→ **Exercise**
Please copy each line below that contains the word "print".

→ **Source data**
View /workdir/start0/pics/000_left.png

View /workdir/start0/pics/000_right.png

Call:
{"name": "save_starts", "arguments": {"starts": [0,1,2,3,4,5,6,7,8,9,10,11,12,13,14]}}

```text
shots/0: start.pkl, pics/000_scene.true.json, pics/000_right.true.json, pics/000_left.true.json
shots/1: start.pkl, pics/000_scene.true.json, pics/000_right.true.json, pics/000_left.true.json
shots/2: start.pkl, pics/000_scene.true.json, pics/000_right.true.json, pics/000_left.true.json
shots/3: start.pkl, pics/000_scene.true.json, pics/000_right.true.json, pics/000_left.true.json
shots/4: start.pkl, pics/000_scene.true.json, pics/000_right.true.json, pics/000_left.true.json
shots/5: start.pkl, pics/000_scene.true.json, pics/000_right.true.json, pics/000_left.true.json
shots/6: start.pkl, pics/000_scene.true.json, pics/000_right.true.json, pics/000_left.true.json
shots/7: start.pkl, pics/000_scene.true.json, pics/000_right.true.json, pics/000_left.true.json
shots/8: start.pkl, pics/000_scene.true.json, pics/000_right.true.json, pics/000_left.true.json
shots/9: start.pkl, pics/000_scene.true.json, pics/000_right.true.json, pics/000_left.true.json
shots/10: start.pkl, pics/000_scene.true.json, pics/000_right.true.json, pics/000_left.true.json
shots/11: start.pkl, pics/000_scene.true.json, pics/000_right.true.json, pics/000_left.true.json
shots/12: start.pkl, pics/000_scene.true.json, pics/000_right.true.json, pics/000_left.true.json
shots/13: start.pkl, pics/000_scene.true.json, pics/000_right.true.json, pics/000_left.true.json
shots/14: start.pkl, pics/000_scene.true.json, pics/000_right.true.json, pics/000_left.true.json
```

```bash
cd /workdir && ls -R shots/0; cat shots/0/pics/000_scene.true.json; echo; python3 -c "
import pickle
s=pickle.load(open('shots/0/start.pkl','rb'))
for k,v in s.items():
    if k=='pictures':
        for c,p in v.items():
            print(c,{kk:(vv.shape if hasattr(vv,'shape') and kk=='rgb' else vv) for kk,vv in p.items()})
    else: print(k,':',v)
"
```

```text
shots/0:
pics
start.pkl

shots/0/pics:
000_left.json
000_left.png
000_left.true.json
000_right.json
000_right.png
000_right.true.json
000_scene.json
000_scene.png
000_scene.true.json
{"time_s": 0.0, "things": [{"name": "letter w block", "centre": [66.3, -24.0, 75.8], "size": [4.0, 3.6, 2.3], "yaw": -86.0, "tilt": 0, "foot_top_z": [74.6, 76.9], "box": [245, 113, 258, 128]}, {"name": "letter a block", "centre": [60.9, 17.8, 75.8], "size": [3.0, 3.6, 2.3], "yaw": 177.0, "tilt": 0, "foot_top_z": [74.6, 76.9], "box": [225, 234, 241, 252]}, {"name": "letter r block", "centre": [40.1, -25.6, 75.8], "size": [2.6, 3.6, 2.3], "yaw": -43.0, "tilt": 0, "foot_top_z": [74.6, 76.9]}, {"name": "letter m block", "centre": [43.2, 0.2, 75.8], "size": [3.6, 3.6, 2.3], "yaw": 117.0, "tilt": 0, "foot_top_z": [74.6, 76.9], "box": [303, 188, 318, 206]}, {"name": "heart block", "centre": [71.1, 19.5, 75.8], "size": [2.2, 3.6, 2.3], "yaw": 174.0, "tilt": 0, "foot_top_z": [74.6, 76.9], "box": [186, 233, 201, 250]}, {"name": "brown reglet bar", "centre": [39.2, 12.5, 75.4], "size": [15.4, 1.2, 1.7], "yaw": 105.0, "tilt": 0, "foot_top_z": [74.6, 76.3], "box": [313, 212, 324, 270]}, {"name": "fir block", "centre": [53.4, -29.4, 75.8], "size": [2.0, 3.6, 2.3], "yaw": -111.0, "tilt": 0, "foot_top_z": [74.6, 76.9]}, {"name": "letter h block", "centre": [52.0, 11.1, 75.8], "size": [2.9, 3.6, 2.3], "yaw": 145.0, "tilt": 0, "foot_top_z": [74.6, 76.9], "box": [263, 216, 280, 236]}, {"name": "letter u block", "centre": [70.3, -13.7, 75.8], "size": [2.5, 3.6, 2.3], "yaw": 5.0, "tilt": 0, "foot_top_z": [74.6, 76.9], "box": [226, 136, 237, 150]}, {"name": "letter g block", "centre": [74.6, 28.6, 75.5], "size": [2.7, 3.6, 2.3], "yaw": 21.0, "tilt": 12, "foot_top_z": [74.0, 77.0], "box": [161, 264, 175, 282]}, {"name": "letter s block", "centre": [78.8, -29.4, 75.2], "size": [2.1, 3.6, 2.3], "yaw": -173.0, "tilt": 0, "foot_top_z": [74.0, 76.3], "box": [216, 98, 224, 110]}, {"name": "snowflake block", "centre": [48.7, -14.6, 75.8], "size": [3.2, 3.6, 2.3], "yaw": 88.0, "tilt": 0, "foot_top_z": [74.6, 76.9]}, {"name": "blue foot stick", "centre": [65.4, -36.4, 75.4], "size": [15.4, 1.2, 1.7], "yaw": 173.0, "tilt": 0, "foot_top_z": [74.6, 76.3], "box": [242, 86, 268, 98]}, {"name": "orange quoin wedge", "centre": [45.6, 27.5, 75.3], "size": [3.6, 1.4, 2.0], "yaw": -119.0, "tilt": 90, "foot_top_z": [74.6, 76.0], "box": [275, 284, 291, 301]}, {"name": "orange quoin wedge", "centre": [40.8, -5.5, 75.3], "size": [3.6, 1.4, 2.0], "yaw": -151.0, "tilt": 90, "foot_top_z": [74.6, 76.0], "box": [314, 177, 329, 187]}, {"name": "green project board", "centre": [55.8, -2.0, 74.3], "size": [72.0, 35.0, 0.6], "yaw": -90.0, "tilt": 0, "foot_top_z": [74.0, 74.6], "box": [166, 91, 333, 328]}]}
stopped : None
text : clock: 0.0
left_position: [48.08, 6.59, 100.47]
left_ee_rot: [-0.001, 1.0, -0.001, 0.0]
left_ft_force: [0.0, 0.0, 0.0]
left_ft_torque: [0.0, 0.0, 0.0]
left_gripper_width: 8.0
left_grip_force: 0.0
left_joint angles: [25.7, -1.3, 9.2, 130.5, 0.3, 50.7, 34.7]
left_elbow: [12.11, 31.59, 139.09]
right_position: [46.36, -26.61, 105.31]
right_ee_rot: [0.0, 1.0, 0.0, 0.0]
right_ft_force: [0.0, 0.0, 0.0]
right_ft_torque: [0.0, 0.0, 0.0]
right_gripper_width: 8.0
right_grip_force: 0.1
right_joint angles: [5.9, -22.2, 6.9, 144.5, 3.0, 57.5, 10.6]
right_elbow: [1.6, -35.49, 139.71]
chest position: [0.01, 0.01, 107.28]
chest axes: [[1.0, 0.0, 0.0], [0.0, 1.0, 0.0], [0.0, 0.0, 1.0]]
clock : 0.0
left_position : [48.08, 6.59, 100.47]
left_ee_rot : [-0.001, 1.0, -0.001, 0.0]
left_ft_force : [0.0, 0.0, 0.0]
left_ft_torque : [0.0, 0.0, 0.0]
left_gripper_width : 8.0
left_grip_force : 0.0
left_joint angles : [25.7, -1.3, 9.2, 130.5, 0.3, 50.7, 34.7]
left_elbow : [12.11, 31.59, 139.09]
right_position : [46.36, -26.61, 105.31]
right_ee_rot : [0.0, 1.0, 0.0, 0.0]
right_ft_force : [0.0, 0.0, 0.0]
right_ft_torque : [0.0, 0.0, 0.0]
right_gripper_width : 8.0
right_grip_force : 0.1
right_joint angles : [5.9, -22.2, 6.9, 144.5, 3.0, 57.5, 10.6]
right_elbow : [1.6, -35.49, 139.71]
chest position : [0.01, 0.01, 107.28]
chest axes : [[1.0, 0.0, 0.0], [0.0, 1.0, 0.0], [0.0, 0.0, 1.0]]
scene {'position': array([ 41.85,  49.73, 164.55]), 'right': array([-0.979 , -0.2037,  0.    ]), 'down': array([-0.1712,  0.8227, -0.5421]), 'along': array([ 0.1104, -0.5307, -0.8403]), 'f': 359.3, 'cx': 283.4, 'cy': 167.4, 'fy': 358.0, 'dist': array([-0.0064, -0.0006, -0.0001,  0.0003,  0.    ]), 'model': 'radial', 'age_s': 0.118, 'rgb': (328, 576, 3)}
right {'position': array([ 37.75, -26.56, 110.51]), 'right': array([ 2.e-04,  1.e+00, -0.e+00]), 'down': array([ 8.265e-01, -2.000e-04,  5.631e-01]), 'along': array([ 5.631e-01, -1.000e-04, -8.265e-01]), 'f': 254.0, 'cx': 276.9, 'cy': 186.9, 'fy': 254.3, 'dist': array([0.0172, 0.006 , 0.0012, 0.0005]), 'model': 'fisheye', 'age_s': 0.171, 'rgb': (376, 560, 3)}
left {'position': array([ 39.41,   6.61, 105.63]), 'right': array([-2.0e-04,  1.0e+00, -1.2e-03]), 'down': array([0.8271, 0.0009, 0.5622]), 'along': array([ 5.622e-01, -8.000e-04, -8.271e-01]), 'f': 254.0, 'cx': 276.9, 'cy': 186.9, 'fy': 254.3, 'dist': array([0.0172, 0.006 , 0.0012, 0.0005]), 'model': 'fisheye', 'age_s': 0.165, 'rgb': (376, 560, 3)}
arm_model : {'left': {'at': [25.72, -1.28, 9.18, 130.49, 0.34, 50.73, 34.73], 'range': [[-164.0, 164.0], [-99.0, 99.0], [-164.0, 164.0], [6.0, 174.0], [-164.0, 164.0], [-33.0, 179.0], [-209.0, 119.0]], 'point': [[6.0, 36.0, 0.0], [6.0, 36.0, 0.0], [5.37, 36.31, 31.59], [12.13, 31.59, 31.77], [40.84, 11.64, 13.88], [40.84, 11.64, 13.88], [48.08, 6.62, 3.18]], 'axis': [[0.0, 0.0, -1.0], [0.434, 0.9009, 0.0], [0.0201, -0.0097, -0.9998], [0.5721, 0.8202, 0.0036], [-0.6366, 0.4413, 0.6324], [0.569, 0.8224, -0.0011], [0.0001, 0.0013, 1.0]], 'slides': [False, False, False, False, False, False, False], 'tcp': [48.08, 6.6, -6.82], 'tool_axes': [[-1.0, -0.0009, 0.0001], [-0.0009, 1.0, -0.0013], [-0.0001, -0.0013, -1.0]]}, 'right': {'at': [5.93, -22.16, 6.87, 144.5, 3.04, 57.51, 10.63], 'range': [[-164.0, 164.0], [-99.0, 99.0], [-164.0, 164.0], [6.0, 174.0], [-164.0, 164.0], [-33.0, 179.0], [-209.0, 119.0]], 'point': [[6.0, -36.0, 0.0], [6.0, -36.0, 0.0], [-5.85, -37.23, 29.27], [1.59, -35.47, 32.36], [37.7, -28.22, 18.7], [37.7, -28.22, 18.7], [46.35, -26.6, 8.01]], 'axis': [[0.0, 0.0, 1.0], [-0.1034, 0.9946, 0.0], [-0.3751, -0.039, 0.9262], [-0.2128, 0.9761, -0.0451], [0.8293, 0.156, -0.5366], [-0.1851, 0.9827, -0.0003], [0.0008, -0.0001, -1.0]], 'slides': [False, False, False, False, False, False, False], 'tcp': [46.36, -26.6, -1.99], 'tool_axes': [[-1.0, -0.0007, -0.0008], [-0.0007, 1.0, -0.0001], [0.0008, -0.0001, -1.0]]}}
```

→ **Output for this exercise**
            print(c,{kk:(vv.shape if hasattr(vv,'shape') and kk=='rgb' else vv) for kk,vv in p.items()})
    else: print(k,':',v)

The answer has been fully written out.